Language comprehension involves integrating low-level sensory inputs into a hierarchy of increasingly high-level representations. Although written and spoken language contain different low-level sensory inputs (e.g., visual letterforms vs. auditory sound spectra), both modalities of language contain a hierarchy of linguistic features. Prior studies have shown that, to some extent, written and spoken language comprehension activate overlapping brain areas -- within these areas, is language integrated in the same way regardless of stimulus modality?
To investigate this question, we operationally defined different levels of the language hierarchy as timescales, where each timescale refers to the spectral components of a language stimulus that vary over a certain number of words. We used fMRI BOLD data that were recorded while participants read and listened to the same set of natural language narratives in each modality (Huth et al., 2016, Deniz et al., 2019), and constructed features that describe the stimulus narratives at different timescales. Voxelwise encoding models were used to determine how different language timescales are represented across the cerebral cortex, for each modality separately.

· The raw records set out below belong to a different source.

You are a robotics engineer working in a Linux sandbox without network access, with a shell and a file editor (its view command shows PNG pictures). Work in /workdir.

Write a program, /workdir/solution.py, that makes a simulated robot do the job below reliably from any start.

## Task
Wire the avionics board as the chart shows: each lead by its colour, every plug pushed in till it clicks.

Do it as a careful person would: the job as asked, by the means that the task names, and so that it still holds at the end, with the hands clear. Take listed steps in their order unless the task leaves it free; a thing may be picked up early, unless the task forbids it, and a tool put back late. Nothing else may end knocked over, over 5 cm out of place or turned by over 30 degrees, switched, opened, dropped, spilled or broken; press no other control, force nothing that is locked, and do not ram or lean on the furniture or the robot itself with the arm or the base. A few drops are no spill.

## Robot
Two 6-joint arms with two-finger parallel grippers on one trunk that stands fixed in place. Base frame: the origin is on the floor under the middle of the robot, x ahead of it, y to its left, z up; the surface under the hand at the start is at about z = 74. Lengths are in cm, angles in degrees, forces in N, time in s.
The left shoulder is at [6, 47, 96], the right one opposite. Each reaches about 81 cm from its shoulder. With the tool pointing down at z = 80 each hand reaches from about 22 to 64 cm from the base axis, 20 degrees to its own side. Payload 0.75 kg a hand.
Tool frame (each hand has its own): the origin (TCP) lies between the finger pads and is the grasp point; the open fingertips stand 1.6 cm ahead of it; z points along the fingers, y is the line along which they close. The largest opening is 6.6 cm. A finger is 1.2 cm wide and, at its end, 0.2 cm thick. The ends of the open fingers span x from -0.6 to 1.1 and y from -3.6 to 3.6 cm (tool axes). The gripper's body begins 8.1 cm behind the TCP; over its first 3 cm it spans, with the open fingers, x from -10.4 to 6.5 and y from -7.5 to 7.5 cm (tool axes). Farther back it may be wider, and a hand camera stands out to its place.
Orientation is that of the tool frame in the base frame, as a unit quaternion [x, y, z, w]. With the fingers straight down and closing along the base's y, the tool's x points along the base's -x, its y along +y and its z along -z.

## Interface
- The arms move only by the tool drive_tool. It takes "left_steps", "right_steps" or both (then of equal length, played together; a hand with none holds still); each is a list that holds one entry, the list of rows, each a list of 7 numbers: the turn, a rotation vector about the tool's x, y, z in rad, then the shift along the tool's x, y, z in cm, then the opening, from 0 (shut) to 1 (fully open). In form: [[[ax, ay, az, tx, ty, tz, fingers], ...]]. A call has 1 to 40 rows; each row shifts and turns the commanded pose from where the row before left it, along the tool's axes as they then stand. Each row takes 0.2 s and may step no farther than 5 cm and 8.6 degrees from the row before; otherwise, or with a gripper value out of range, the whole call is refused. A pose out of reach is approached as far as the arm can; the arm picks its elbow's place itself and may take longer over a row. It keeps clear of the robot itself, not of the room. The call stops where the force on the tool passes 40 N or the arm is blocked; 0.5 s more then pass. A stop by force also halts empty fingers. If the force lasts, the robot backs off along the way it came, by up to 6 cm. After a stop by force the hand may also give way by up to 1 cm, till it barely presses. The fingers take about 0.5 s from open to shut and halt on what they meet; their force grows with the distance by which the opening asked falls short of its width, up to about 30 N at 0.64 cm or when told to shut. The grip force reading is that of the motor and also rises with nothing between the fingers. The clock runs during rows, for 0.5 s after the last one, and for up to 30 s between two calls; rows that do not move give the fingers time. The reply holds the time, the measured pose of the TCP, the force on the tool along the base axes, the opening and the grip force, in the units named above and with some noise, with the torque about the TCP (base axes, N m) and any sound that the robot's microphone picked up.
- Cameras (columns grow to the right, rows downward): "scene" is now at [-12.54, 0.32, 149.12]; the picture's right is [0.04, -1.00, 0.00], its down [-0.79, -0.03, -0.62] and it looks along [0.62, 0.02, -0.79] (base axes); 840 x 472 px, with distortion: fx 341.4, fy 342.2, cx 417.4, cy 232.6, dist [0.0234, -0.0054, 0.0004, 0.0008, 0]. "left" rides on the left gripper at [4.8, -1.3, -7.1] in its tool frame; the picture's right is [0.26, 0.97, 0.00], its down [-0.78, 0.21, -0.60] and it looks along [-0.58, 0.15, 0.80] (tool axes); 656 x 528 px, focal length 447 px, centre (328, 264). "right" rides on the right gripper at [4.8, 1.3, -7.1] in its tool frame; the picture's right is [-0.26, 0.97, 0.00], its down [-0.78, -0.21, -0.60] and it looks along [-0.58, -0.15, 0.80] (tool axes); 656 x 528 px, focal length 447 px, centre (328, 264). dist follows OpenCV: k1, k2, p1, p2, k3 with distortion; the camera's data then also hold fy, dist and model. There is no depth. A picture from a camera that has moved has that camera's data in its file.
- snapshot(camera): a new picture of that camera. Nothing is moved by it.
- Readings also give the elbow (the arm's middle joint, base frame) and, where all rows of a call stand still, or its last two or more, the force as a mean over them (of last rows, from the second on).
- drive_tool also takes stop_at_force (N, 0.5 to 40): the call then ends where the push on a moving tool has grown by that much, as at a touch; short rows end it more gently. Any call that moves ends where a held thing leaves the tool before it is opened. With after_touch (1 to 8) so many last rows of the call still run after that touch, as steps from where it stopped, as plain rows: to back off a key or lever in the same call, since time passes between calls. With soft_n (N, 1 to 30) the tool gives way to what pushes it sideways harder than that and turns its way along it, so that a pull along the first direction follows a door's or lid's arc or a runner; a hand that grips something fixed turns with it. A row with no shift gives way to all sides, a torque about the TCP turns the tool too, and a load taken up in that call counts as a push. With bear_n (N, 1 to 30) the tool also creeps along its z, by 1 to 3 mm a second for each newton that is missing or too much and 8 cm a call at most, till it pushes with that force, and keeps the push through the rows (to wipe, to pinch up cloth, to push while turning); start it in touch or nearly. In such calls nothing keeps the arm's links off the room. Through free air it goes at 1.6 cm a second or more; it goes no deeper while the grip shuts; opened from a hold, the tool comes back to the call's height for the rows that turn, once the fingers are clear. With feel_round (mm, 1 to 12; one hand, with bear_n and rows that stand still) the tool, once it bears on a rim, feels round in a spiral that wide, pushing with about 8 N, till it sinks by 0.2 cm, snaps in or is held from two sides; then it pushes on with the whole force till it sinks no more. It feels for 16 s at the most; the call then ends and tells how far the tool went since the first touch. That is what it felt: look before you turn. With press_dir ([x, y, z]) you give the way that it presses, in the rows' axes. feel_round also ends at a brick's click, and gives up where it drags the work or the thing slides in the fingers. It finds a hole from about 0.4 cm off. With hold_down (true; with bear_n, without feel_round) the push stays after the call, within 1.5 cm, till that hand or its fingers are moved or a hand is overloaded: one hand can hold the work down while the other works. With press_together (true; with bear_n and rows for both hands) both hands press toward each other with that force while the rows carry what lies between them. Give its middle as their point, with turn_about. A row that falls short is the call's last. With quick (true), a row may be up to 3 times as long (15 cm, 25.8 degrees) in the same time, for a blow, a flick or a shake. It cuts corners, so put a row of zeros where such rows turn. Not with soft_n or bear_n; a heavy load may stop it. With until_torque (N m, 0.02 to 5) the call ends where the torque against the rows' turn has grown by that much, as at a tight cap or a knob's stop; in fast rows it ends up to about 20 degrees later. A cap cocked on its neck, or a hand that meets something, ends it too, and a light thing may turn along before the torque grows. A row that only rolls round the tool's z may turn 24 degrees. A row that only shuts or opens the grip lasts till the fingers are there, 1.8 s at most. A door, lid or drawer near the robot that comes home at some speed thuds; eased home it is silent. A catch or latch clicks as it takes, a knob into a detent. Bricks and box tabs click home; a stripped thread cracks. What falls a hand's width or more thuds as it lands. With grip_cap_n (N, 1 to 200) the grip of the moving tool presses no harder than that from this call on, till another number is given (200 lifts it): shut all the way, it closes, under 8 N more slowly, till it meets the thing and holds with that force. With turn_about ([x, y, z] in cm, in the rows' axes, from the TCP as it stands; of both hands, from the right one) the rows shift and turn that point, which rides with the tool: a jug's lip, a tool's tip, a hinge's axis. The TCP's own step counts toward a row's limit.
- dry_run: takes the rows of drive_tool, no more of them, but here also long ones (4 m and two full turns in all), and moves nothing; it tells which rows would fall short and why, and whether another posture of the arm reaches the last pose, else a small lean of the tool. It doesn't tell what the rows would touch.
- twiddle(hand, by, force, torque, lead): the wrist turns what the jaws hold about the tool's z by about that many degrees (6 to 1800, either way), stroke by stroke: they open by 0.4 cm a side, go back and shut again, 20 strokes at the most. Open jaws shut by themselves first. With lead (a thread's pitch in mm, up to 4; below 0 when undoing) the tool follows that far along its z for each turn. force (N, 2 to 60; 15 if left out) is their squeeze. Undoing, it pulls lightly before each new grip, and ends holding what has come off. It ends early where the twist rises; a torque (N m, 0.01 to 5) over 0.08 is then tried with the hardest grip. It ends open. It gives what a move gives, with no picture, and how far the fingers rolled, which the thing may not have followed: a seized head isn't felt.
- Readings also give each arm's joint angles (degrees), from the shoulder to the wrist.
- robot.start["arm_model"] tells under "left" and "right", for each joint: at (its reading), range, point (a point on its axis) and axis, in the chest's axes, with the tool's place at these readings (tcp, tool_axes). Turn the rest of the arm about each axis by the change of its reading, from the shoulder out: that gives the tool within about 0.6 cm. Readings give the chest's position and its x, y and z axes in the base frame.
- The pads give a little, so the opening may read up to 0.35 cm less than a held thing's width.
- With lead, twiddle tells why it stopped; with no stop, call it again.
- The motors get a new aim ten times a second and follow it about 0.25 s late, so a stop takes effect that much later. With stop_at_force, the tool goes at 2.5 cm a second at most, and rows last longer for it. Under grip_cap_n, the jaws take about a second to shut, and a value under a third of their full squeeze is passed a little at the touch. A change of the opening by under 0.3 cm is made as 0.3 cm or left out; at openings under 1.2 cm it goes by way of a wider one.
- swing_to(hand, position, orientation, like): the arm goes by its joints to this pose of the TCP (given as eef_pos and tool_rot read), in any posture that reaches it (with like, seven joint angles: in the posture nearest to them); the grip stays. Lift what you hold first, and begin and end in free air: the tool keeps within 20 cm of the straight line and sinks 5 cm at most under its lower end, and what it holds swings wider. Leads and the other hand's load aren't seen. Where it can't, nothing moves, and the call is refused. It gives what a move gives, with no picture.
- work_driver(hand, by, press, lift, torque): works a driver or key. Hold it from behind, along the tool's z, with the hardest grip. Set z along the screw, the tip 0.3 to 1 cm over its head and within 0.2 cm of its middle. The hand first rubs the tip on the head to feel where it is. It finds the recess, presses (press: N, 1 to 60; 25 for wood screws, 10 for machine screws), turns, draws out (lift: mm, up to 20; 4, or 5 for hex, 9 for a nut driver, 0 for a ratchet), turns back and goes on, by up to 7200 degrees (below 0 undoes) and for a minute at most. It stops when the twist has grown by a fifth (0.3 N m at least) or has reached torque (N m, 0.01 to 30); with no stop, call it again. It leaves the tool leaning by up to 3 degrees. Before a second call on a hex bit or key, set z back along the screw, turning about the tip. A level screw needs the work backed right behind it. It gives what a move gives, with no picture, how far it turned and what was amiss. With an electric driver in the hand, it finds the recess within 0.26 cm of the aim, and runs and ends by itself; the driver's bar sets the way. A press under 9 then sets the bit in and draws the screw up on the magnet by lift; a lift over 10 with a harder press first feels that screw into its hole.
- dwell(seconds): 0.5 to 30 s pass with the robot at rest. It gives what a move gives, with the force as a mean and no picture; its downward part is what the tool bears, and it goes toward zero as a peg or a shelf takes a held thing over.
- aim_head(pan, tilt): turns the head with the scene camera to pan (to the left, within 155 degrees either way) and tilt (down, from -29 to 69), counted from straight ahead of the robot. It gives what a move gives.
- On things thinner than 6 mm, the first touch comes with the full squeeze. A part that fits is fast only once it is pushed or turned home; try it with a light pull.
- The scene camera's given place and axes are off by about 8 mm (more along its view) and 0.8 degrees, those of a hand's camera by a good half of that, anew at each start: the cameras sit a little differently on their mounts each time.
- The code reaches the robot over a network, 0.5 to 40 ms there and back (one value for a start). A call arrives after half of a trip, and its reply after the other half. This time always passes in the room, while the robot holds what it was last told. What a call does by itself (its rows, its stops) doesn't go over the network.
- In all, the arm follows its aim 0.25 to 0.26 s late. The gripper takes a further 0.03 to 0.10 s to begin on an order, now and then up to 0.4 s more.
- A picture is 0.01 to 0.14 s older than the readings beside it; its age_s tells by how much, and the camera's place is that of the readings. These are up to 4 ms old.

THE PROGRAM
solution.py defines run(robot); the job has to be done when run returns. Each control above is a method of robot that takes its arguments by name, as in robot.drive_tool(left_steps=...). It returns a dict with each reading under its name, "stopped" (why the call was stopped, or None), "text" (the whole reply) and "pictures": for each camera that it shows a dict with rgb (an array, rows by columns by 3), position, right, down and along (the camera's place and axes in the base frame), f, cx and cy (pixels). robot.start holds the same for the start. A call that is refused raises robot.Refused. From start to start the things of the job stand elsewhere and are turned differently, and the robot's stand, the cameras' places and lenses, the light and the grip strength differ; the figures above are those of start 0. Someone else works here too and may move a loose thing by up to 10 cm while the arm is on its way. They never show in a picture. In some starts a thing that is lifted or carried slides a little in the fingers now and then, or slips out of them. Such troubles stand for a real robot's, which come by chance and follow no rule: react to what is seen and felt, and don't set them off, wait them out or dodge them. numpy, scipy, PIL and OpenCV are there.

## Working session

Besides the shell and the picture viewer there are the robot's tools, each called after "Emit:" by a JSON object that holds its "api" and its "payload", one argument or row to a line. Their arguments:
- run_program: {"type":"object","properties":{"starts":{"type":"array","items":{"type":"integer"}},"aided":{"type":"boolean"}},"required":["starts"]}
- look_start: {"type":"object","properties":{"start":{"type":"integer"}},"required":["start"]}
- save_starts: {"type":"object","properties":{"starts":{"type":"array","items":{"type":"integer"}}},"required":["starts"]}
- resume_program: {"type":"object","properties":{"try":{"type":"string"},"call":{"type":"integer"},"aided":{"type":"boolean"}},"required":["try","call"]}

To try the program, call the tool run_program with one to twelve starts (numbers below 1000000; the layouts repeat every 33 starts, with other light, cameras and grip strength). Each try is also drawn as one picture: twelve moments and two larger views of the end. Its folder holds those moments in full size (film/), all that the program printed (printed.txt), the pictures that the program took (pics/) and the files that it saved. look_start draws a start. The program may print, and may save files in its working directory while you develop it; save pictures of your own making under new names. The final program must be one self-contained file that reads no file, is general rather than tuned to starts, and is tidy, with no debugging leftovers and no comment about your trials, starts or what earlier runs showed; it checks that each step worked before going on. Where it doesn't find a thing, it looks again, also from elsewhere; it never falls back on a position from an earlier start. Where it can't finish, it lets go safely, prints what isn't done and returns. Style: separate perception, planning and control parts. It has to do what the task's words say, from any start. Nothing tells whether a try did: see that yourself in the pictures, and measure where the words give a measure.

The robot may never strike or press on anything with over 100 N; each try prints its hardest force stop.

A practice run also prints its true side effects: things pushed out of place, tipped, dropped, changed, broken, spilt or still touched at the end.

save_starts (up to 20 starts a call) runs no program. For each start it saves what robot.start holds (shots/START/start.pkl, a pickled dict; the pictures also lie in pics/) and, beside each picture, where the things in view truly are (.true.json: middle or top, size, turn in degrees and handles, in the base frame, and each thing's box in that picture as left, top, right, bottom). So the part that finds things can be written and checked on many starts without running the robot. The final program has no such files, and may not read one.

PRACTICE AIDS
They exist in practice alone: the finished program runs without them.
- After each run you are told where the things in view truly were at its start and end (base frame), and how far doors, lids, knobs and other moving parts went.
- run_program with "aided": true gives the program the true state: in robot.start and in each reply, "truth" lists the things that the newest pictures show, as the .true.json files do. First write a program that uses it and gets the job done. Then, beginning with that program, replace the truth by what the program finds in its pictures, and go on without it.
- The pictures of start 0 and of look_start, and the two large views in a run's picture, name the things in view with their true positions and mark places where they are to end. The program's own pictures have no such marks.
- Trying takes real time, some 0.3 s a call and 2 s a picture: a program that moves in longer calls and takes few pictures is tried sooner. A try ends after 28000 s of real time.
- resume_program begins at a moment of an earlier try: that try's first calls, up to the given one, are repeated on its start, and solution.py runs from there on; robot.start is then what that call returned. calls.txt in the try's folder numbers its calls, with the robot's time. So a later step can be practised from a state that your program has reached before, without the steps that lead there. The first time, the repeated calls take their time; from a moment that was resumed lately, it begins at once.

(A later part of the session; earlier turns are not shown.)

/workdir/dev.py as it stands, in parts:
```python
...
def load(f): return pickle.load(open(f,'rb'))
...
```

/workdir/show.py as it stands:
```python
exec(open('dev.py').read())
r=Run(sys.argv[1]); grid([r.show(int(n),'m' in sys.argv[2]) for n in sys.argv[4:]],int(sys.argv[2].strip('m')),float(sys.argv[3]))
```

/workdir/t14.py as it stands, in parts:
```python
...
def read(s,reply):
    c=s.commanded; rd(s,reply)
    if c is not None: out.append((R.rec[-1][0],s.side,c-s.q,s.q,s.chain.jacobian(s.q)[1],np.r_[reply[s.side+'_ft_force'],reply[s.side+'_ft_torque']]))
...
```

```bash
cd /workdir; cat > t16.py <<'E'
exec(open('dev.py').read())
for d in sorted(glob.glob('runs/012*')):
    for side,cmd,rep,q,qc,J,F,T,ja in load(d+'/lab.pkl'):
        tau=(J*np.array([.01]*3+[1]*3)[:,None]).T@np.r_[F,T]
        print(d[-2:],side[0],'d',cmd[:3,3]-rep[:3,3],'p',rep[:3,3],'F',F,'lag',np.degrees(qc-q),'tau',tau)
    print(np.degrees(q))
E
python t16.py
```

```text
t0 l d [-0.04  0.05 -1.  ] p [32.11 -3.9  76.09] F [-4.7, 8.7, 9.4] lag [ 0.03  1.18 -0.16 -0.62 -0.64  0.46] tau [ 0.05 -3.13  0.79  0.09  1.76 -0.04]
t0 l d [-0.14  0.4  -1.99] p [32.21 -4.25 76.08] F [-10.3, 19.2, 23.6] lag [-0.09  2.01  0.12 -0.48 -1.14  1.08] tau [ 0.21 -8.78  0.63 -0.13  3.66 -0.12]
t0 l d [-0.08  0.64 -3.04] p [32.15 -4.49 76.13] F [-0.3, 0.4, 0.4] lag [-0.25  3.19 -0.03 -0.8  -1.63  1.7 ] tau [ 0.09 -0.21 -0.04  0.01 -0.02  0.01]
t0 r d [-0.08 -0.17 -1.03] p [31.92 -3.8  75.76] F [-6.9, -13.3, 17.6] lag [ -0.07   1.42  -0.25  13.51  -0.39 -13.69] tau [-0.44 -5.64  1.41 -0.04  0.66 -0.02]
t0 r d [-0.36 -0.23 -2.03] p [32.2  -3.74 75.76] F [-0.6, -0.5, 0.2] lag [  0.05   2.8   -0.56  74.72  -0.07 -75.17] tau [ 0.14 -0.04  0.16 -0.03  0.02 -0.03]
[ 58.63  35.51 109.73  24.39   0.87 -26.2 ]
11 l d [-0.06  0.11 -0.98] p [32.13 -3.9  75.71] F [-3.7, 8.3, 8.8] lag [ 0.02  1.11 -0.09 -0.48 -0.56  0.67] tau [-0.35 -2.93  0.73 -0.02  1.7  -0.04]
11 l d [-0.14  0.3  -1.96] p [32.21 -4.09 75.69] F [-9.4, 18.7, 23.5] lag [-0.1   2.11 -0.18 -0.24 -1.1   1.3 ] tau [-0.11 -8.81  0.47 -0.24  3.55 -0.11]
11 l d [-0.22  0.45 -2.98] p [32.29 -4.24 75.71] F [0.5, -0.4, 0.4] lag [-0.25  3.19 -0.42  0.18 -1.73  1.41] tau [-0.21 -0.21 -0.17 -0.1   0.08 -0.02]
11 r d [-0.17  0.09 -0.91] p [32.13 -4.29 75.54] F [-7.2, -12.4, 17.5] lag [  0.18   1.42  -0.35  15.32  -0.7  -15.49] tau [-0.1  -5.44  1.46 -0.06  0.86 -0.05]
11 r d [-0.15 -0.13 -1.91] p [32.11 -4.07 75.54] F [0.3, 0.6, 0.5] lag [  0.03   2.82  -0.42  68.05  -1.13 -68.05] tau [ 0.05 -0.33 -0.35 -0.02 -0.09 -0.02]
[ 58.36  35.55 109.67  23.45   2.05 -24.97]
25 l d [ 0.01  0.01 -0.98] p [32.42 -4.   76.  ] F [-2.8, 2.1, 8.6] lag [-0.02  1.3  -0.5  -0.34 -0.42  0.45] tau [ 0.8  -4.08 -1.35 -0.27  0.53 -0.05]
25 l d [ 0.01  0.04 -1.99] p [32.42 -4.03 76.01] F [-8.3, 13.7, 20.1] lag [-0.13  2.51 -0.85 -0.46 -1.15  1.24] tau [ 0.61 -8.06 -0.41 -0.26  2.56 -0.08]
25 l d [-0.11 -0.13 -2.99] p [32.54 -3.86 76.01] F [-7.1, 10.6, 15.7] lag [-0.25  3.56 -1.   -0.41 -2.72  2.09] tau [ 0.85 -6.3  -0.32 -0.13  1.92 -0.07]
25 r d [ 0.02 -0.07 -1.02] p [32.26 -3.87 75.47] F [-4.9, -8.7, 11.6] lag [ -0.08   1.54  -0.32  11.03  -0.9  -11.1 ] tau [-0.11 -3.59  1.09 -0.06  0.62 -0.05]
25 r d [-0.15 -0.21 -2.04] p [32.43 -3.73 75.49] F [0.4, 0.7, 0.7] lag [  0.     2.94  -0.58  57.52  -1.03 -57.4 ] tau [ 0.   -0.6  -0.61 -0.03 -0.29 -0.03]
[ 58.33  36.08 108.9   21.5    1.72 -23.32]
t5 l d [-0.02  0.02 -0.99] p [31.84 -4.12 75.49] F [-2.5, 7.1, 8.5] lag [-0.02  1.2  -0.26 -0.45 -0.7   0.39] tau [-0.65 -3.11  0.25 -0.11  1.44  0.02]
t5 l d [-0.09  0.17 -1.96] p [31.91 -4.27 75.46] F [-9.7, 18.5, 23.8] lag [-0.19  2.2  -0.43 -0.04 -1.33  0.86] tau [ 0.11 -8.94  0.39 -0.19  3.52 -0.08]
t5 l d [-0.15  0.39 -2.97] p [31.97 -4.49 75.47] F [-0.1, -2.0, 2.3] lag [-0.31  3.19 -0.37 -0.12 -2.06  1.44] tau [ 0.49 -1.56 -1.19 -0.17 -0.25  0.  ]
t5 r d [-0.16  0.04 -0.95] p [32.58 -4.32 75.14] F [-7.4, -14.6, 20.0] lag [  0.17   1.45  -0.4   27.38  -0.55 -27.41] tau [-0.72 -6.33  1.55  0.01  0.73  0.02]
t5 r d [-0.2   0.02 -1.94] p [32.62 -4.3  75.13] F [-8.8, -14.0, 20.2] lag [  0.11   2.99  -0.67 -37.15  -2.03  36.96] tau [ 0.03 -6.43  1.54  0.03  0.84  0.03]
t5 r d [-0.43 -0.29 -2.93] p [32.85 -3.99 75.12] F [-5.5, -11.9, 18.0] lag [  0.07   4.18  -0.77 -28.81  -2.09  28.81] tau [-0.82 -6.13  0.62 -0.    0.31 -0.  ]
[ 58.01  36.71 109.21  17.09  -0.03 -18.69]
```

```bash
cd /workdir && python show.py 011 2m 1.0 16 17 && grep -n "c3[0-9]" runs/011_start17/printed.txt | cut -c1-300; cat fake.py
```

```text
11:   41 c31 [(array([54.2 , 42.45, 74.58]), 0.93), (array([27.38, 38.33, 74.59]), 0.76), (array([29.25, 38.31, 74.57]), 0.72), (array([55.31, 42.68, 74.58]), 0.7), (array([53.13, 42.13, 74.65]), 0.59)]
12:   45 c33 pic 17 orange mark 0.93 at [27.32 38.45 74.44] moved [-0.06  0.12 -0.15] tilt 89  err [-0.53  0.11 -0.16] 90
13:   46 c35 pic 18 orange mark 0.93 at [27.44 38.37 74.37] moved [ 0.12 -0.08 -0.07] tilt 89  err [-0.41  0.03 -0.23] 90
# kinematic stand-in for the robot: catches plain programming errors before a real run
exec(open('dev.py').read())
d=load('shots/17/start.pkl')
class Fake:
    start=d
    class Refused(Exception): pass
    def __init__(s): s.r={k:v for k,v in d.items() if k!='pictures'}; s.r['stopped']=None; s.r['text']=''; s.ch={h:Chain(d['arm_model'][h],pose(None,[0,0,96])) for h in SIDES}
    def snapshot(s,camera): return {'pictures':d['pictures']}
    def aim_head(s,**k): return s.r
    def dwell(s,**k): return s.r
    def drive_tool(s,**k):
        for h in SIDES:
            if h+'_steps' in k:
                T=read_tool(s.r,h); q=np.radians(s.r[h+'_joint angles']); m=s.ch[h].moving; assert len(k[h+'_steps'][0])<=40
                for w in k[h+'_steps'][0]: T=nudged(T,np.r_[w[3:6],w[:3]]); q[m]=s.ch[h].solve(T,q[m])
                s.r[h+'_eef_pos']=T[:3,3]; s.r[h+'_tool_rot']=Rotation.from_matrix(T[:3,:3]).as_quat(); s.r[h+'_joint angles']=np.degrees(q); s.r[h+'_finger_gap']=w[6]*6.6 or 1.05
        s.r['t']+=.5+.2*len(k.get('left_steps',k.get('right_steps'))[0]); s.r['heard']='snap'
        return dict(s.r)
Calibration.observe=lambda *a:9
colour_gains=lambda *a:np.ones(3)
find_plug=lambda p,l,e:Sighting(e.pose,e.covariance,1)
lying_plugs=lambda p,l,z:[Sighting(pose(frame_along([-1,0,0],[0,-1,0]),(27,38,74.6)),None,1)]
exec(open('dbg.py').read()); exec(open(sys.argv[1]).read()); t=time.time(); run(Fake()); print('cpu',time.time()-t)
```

These models reveal that across temporal, parietal, and prefrontal cortices, the organization of brain representations of language timescales is largely independent of stimulus modality. Our results suggest that, after low-level sensory processing, language integration proceeds similarly regardless of stimulus modality.
This repository contains code to construct features that describe the stimulus narratives at each timescale. To construct the default timescale-specific features used for results in the main text, run the following commands:
cd feature_extraction
python save_features.py BERT_all
The stimulus features will be saved in ./outputs/timescales_BERT_all.npz. This file will contain an array labeled train, which contains the train stimulus features as a dictionary of {[timescale_name]: (num_train_trs x num_units) feature space matrix}. This file will contain another array labeled test, which contains the train stimulus features as a dictionary of {[timescale_name]: (num_test_trs x num_units) feature space matrix}.
To instead extract timescale-specific features with a rolling input context length of 10 or 100 words, replace BERT_all with BERT_10 or BERT_100 respectively.
The BOLD data used in our study can be found online. To construct voxelwise encoding models, we recommend using himalaya.